Tehran said to have twice sent warnings in past six months as American spy planes approached its airspace

An American U2 reconnaissance plane (Public Domain, Wikipedia)
An American U2 reconnaissance plane (Public Domain, Wikipedia)

TEHRAN — Iran’s Arabic language TV station al-Alam reported that the country’s air defense base sent two warnings in the last six months to US spy aircraft that approached Iranian airspace.

The TV’s website quoted the country’s chief of air defense, Brig. Gen. Farzad Esmaili, as saying Iran warned a U2 reconnaissance aircraft on March 21. He did not mention the location.

He also said the country’s air defense warned an American drone on August 26.
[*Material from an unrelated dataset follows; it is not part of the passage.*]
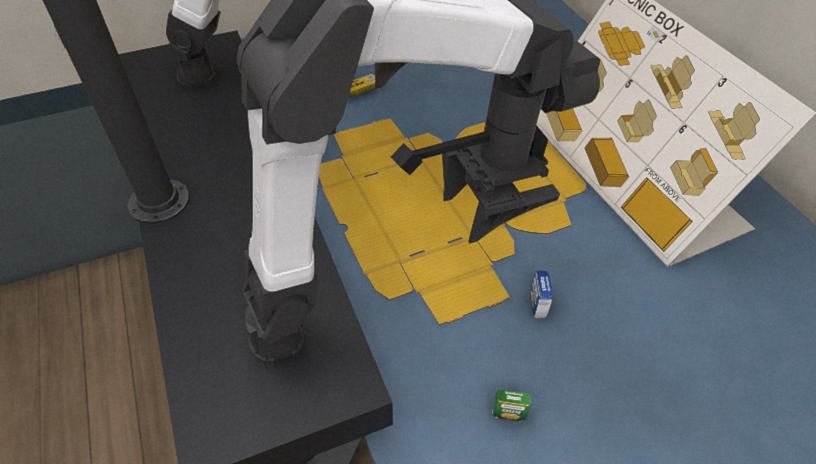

Gen. Esmaili said: “We do not allow such rabid aircrafts to enter our territory and if necessary, will not hesitate to destroy them.”

Iran has repeatedly announced such activities over the past years to demonstrate the capabilities of the country’s armed forces.

Iranian air defense commander Farzad Esmaili (YouTube screenshot)

In an interview on Saturday, Esmaili said Iran has tested its homegrown air defense system, designed to match the Russian S-300.

“In parallel with the deployment of the S-300, work on Bavar-373 system is underway,” Farzad Esmaili told state broadcaster IRIB late Saturday.

“The system is made completely in Iran and some of its parts are different from the S-300. All of its subsystems have been completed and its missile tests have been conducted.”

Bavar (which means “belief”) is Tehran’s first long-range missile defense system, and is set to be operational by March 2018, he added.

In 2010, Iran began manufacturing Bavar-373 after the purchase of the S-300 from Russia was suspended due to international sanctions.

Russia resumed the sale following the 2015 nuclear deal with world powers which lifted sanctions, and Iran’s S-300 defense system became operational in March.

Russian-made, S-300 long-range missiles at the Fordo nuclear site in central Iran, August 28, 2016. (Screenshot/Press TV)

On Saturday, the new defense minister Amir Hatami said Iran has “a specific plan to boost missile power.”

He said he hoped “the combat capabilities of Iran’s ballistic and cruise missiles” would increase in the next four years.

Iran is a key supporter of Syria and the Hezbollah terror group in Lebanon. Both threaten Israel with tens of thousands of rockets and missiles.

Israel has in recent years repeatedly hit convoys believed to be transferring advanced rockets and missiles, being transferred from Iran through Syria to Hezbollah.

Jerusalem has also warned against Iranian efforts to set up missile production facilities in Lebanon, with Defense Minister Avigdor Liberman telling United Nations Secretary-General Antonio Guterres in a meeting in Israel earlier this week that Iran is “working to set up factories to manufacture accurate weapons within Lebanon itself.”

Esmaili and Hatami’s comments came amid increasing tensions with Washington, which has passed new sanctions against Iran’s ballistic missile program.